“Punting the Pundits” is an Open Thread. It is a selection of editorials and opinions from around the news medium and the internet blogs. The intent is to provide a forum for your reactions and opinions, not just to the opinions presented, but to what ever you find important.
Thanks to ek hornbeck, click on the link and you can access all the past “Punting the Pundits”
Malalai Joya: Kill Teams in Afghanistan: The Truth
The disgusting and heartbreaking photos published last week in the German media, and more recently in Rolling Stone magazine, are finally bringing the grisly truth about the war in Afghanistan to a wider public. All the PR about this war being about democracy and human rights melts into thin air with the pictures of US soldiers posing with the dead and mutilated bodies of innocent Afghan civilians.
I must report that Afghans do not believe this to be a story of a few rogue soldiers. We believe that the brutal actions of these “kill teams” reveal the aggression and racism which is part and parcel of the entire military occupation. While these photos are new, the murder of innocents is not. Such crimes have sparked many protests in Afghanistan and have sharply raised anti-American sentiment among ordinary Afghans.
I am not surprised that the mainstream media in the US has been reluctant to publish these images of the soldiers who made sport out of murdering Afghans. General Petraeus, now in charge of the American-led occupation, is said to place great importance on the “information war” for public opinion – and there is a concerted effort to keep the reality of Afghanistan out of sight in the US.
Robert Sheer: Obama’s Fatal Corporate Addiction
If it had been revealed that Jeffrey Immelt once hired an undocumented nanny, or defaulted on his mortgage, he would be forced to resign as head of President Barack Obama’s “Council on Jobs and Competitiveness.” But the fact that General Electric, where Immelt is CEO, didn’t pay taxes on its $14.5 billion profit last year-and indeed is asking for a $3.2 billion tax rebate-has not produced a word of criticism from the president, who in January praised Immelt as a business leader who “understands what it takes for America to compete in the global economy.”

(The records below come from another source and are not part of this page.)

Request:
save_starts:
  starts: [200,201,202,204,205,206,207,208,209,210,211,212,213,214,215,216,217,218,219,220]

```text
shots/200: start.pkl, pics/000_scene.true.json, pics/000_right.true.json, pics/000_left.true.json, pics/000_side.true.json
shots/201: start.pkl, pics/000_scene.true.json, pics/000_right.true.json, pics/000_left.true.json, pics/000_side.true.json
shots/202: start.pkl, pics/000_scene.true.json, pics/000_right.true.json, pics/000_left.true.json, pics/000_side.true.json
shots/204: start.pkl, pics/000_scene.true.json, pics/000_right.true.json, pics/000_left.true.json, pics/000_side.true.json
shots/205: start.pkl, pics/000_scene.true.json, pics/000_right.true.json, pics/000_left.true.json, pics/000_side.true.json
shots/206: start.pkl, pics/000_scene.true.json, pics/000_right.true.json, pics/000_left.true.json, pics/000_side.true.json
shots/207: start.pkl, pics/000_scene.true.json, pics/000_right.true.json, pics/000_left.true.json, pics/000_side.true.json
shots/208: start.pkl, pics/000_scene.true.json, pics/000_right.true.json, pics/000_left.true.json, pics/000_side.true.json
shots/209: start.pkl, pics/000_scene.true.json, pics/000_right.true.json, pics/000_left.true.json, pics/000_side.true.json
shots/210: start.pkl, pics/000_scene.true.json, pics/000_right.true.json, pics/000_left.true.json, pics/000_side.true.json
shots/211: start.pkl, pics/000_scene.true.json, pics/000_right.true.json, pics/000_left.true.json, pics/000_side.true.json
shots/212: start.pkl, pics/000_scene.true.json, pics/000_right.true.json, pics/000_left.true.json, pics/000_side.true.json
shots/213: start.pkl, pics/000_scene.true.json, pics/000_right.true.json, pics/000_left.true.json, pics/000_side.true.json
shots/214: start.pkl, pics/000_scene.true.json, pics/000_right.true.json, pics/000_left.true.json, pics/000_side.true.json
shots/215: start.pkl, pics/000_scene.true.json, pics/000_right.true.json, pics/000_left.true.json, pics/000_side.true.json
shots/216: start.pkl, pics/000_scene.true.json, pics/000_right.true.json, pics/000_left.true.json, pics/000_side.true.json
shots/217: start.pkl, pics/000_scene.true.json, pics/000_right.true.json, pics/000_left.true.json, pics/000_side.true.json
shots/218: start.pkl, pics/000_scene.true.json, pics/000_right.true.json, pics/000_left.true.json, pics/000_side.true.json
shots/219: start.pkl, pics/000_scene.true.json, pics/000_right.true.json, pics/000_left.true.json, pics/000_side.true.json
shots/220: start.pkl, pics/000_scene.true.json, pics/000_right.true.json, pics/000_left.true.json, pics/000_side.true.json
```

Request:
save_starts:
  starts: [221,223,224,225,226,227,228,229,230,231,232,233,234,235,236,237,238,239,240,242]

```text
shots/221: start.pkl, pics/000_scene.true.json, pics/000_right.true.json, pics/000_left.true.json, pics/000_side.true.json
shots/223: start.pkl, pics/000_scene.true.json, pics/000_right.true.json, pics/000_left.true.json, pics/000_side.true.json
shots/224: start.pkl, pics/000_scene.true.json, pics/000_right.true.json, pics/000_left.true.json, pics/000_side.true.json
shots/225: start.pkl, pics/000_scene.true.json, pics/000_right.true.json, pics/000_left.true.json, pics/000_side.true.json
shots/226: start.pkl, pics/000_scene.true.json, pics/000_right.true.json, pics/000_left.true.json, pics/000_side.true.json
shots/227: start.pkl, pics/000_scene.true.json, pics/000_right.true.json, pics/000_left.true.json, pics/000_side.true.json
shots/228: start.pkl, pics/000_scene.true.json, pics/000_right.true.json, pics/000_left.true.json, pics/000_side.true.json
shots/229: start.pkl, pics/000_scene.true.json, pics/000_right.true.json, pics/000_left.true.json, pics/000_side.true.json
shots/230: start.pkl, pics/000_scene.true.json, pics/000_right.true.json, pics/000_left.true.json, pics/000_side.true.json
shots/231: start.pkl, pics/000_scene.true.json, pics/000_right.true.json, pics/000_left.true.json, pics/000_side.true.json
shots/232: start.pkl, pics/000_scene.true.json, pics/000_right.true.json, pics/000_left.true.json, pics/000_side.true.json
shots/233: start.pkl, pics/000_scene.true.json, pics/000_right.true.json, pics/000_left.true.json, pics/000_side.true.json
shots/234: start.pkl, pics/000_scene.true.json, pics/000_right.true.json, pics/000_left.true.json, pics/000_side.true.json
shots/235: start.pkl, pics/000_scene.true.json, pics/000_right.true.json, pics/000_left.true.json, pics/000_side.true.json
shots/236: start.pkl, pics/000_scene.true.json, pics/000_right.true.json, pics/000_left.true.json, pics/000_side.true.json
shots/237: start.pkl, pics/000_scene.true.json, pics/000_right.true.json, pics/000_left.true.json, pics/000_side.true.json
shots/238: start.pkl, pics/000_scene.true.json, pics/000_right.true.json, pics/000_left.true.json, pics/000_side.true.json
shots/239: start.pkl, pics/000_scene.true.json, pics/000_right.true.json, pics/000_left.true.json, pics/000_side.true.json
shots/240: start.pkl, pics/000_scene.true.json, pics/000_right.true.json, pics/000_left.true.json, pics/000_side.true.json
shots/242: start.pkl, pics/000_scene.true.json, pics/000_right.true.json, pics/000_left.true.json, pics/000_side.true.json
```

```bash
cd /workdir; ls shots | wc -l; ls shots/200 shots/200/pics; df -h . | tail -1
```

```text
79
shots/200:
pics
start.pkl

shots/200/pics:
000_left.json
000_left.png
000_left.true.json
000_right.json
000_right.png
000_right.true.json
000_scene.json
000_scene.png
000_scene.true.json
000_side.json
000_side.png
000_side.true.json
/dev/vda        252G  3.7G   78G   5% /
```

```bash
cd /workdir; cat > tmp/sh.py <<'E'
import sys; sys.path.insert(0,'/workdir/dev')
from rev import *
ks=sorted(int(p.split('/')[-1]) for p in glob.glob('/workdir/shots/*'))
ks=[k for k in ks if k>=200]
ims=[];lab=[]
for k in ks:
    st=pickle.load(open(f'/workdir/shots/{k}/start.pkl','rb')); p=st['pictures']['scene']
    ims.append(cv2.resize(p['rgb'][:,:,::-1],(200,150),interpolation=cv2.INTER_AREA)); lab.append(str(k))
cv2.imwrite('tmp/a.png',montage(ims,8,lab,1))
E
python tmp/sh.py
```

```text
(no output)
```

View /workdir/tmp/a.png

What it takes, evidently, is shifting profit and jobs abroad: Only one out of three GE workers is now based in the U.S., and almost two-thirds of the company’s profit is sheltered in its foreign operations. Thanks to changes in the tax law engineered when another avowedly pro-business Democrat, Bill Clinton, was president, U.S. multinational financial companies can avoid taxes on their international scams. And financial scams are what GE excelled in for decades, when GE Capital, its financial unit, which specialized in credit card, consumer loan and housing mortgage debt, accounted for most of GE’s profits.
Jeremy Scahill: The Dangerous US Game in Yemen
For months, thousands of Yemenis had taken to the streets demanding that Saleh step down, and the regime had responded consistently with defiance and brute force. But on March 21, a severe blow was dealt to Saleh that may prove to be the strike that sparked the hemorrhaging that ultimately brought down his regime. That day, the most powerful figure in Yemen’s military, Gen. Ali Muhsin al-Ahmar, commander of the First Armored Division, threw his support behind the protests and vowed to defend Yemen’s “peaceful youth revolution.” Other senior military figures soon followed suit. Senior civilian officials, including scores of ambassadors and diplomats, announced their resignations. Important tribal leaders, long the most crucial element of Saleh’s grip on power, swung to the opposition.